"Weather is your mood, climate is your personality." (Marshall Shepherd)
We just learned that the year 2017 is the 3rd warmest year since modern recordkeeping of global temperatures. It is not a “winner” year, so not really considered newsworthy after 2016’s record breaking. However, 2017’s bronze medal finish masks the important observation that the four warmest years so far have all occurred in the decade that started in 2010 (see figure). The decade before, 2000-2009 is the current record holder, which will undoubtedly be eclipsed by 2010-2019. Such decadal trends are much better indicators of climate change than yearly or seasonal records and, especially, weather.
Annual temperature anomalies through 2017
relative to 20th Century temperatures.
Credit: NOAA, https://goo.gl/vfMe8o
Credit: NOAA, https://goo.gl/vfMe8o
Cataloguing 2017 as the 3rd warmest year for the US seems to contrast with personal weather experiences. Since December the US northeast has been battling bitter winter conditions, with very low temperatures and considerable snowfall. Where is the warming, as President Trump tweeted at the end of the year? Weather is the expression of short term, local condition of the atmosphere, or the “here-and-now”. While weather is ultimately linked to climate, it only does so over long time period, not the current conditions, or the “now”. Also, weather patterns are local, so one person’s cold snap experience is matched by another’s unusual heat, the “here” of weather.
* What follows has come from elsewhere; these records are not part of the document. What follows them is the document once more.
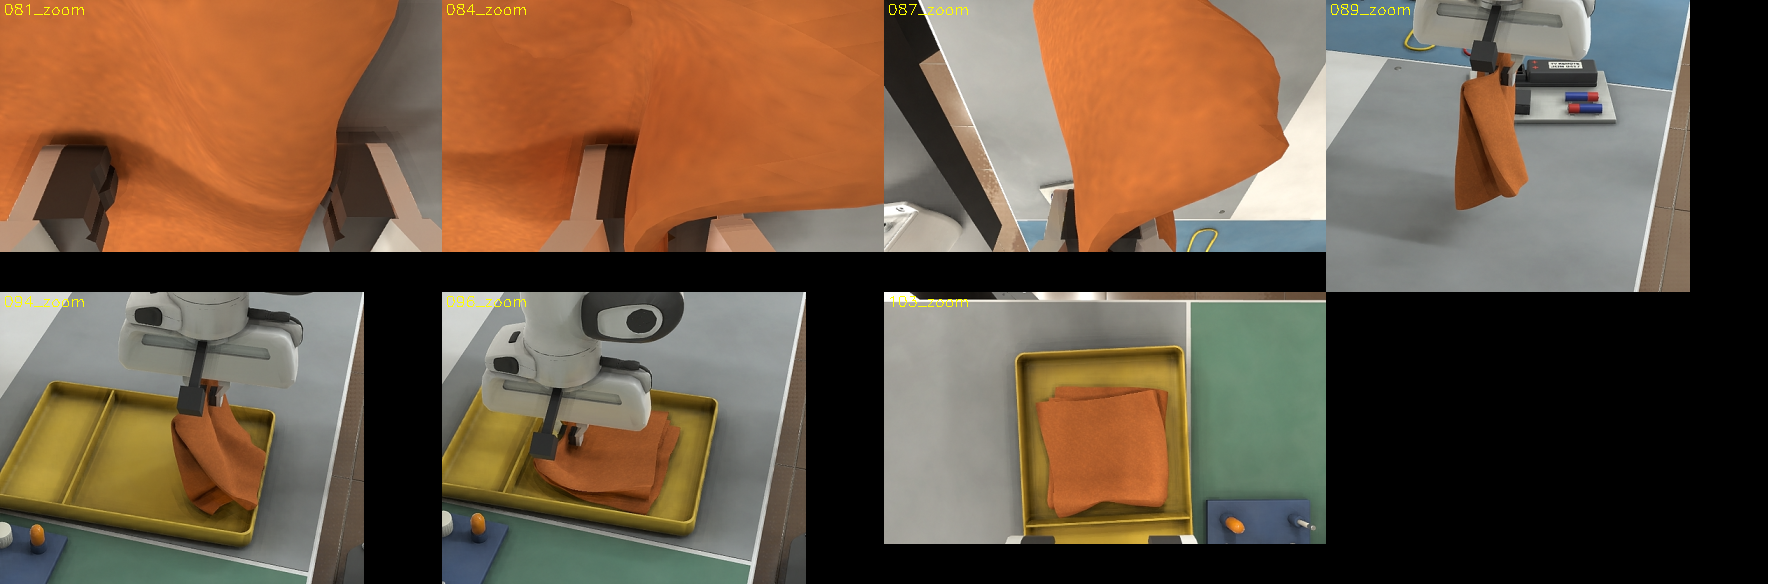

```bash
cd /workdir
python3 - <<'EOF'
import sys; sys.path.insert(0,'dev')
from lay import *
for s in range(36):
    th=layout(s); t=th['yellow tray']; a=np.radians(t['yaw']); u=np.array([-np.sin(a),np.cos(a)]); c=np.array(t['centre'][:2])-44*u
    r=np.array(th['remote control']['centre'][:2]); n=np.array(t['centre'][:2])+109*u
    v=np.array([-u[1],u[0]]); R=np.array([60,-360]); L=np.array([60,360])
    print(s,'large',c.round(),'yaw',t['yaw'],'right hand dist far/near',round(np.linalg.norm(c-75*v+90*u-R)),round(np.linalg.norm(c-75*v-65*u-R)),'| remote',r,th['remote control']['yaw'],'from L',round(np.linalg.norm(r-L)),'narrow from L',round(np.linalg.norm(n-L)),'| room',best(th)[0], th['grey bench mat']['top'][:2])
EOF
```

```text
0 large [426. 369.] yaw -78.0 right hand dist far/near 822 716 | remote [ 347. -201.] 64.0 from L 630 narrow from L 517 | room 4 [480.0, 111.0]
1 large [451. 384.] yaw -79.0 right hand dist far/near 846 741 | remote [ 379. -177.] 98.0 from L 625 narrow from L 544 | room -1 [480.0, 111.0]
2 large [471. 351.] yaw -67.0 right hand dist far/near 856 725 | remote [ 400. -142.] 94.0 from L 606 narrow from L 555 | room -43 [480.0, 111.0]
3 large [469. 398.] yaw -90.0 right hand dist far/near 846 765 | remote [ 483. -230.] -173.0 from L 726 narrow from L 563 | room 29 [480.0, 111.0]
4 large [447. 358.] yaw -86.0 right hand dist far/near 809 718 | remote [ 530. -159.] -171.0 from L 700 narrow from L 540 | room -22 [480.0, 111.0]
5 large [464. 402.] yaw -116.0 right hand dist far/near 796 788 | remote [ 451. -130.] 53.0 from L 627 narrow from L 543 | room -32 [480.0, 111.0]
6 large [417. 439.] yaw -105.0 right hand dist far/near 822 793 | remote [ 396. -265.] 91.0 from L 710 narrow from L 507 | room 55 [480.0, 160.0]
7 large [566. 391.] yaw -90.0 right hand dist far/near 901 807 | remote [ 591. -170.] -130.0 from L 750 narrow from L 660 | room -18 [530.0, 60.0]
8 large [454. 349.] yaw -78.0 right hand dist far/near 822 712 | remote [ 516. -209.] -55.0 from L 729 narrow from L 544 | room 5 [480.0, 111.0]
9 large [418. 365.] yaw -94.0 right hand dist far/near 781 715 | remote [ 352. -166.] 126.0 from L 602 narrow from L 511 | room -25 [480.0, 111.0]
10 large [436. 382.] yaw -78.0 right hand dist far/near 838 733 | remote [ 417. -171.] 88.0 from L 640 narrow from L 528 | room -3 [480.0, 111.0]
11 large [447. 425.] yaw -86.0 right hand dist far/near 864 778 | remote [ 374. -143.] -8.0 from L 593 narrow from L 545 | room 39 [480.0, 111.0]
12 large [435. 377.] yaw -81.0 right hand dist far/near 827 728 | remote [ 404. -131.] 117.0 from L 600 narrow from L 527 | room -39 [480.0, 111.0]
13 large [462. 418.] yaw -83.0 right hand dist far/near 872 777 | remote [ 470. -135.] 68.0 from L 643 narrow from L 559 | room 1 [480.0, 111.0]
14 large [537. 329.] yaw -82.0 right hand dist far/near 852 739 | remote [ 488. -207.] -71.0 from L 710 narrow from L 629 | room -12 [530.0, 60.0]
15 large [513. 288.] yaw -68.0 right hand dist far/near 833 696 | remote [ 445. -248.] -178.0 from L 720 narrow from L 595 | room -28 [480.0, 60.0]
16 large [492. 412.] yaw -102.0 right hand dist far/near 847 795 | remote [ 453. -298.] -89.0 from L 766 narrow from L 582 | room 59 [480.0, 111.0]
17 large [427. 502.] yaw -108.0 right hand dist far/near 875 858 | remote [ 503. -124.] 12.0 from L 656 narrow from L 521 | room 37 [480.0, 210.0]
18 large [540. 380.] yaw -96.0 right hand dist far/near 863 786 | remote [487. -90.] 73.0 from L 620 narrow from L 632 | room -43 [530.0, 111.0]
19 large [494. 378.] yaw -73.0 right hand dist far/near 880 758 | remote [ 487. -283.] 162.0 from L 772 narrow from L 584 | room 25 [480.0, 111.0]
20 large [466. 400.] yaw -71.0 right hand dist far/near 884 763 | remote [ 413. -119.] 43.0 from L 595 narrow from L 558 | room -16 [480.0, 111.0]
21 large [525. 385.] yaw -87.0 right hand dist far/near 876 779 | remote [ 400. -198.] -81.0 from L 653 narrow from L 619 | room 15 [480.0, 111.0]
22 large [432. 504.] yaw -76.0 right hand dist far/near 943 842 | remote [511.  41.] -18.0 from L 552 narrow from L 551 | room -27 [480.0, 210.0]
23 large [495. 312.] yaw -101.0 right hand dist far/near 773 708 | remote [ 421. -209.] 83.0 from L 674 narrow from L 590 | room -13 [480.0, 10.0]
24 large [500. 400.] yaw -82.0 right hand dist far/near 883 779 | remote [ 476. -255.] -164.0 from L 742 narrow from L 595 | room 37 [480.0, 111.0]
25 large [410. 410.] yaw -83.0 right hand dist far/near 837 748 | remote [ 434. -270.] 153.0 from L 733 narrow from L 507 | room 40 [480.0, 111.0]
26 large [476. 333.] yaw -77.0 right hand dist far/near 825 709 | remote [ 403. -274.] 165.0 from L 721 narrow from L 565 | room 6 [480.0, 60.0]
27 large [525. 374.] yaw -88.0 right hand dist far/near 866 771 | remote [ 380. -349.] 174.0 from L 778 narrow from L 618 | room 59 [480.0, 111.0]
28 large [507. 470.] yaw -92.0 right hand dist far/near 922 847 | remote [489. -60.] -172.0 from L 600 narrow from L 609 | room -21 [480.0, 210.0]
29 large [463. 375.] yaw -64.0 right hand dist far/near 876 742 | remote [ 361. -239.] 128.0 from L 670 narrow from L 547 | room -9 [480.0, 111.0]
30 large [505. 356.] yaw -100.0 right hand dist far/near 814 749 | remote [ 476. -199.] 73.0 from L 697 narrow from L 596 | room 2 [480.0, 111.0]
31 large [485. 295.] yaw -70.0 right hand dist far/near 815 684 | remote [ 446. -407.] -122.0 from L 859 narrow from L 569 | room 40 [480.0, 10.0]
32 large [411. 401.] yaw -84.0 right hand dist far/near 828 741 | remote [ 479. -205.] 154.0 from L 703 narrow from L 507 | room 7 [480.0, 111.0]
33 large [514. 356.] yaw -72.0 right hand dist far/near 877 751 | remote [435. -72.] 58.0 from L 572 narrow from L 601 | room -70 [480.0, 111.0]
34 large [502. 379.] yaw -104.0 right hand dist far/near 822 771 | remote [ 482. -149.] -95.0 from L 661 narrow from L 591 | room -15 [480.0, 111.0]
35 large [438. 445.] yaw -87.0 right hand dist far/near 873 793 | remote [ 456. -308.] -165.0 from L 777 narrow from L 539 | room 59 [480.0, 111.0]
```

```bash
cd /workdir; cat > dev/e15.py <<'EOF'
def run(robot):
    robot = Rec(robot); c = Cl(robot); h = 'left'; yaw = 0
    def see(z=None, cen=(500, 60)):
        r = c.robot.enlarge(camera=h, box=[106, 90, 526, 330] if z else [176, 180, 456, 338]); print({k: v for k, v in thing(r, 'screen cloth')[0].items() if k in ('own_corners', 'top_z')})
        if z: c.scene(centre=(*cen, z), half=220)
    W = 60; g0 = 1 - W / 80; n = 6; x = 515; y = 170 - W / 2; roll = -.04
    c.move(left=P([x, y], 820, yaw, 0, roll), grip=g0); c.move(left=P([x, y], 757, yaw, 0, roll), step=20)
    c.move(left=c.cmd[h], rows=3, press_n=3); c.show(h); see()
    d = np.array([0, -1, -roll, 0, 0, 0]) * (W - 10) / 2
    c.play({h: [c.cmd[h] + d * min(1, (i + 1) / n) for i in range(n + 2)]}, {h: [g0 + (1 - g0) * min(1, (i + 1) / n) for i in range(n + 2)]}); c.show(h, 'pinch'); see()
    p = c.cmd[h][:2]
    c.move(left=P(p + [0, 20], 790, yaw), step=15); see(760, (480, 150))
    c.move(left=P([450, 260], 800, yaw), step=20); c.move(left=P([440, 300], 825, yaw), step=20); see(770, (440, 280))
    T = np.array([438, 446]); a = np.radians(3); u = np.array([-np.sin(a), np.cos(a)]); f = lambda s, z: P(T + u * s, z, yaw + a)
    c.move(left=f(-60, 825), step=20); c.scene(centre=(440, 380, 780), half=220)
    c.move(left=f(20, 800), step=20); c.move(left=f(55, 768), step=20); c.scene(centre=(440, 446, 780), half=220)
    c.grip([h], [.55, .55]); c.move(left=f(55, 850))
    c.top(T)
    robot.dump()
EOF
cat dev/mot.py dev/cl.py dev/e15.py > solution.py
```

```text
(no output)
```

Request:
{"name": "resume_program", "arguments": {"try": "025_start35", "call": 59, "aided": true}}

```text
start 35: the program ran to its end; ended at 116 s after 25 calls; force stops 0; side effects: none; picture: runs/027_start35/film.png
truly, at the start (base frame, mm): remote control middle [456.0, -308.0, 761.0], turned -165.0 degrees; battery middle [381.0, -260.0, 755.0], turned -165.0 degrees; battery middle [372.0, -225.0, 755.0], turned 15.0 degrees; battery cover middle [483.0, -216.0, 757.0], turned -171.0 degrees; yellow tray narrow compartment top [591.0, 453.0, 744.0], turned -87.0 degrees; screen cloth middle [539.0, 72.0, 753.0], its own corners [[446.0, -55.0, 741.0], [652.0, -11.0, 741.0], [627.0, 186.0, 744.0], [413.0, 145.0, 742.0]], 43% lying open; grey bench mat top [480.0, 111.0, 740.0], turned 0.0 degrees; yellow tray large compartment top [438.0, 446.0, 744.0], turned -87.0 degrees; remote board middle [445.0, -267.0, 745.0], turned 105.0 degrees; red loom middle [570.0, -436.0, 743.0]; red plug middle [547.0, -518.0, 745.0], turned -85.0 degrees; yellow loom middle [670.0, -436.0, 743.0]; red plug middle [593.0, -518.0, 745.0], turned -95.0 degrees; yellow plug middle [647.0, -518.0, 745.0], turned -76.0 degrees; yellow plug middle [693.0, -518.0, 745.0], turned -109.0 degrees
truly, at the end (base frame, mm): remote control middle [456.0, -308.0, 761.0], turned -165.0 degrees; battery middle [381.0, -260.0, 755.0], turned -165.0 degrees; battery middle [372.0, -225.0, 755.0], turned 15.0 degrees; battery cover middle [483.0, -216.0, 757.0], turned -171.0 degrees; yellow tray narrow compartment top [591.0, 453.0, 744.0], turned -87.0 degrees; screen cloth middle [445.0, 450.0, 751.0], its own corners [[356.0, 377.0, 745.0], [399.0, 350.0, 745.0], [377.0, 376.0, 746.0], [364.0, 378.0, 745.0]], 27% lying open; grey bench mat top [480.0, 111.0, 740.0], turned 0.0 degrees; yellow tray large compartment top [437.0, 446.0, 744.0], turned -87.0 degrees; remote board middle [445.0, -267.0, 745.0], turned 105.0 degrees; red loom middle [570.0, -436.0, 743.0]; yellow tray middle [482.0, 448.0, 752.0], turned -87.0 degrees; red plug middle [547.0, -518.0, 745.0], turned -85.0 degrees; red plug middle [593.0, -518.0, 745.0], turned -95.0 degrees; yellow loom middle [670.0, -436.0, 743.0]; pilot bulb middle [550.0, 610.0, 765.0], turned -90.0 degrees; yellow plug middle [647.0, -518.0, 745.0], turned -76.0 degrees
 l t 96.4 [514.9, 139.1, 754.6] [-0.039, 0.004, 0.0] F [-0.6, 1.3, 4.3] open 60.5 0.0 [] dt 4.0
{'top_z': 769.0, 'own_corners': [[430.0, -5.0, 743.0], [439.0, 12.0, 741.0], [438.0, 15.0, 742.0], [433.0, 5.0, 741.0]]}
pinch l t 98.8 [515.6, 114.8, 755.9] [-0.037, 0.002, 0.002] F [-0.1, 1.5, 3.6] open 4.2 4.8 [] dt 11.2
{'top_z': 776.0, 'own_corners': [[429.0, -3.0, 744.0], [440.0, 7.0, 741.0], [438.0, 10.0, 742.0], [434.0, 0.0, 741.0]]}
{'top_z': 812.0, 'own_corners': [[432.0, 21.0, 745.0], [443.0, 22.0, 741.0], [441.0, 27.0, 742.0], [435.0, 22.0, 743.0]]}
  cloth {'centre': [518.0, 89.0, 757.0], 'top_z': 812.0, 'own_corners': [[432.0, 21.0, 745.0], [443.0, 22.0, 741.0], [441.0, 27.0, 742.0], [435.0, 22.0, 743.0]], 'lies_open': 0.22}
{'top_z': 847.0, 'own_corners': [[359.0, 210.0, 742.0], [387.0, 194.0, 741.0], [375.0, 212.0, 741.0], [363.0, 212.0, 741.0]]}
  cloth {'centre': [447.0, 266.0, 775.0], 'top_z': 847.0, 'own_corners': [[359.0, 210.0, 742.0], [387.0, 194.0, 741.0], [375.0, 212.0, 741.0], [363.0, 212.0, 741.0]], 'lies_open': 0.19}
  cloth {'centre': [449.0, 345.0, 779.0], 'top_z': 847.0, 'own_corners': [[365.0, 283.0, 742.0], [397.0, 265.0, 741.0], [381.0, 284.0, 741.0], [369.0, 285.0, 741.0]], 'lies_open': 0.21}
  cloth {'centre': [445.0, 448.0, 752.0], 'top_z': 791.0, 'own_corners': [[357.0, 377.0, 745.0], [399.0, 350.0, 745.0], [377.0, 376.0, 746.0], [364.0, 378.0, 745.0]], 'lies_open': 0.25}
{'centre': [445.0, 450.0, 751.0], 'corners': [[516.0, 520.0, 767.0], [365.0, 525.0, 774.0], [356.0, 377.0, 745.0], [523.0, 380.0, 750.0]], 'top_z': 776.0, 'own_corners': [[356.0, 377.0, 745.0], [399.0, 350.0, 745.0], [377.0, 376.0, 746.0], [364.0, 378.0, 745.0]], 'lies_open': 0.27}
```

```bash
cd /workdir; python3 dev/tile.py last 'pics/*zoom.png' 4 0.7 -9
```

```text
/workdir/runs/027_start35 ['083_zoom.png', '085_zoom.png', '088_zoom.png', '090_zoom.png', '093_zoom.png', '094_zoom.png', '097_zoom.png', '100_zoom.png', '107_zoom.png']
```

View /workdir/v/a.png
Confusing weather and climate also arose during 2017’s late
summer hurricanes that battered the southern US and the Caribbean (notably
Harvey, Irma and Maria). Researchers, media
and tastemakers alike were eager to blame global warming for the unusual and
costly occurrence of several major storms in 2017. But the evidence is again more complicated,
as we also have had low storm cycles in recent, otherwise warm years. Maybe next year we have another lull in storm
activity, which no more characterizes climate warming, as high storm activity
in 2017. We know that, as the atmosphere
and the ocean warm, more energy is available for the build-up of major storms. But warming is a gradual and slow process. Only as the 21st Century
progresses do we expect to see more and/or stronger storms, but sequential
years have little change on average. A
year without major storms, just like a cold period, is no more evidence for
climate stabilization or cooling, than a year with great storm activity is evidence
for climate warming. This eagerness to
conflate weather with climate in support of one’s favored argument feeds today’s
contentious discussion, while clouding the urgency to address the impacts of a changing
climate on regional and global scales.
Whether 2017 is a cooler year than 2016 and 2015, whether it
is characterized by a cold spell, or by major storm activity must not affect the
need to address the slow atmospheric, ocean and land warming that is taking
place around the world. The impacts of
warming will be significant, if not calamitous for the unprepared, especially
the less-developed equatorial nations and the poor of the world. Reductions in greenhouse gas (GHG) emissions,
as proposed by the 2016 Paris Accord, provide an admirable step in the right
direction, but is not enough to stop or even slow gradual warming. To achieve that, more aggressive emission
reductions are needed, as a recent UN report showed (the 2017 Emissions Gap
Report, https://goo.gl/JXHMv3), or through climate intervention. The latter, more ominously called geo-engineering,
aims to address the symptoms and roots of warming through solar radiation
management of GHG removal, respectively.
Given that human society has been engineering climate through GHG
addition since the mid-19th Century industrial revolution, perhaps climate
retro-engineering is a more appropriate descriptor. While weather is good watercooler conversation,
it is not a good proxy for the climate change debate. Whether or not the bronze medal for 2017 warming
will become a gold medal for 2018, warming is underway, and we should aggressively
deal with it, better sooner than later.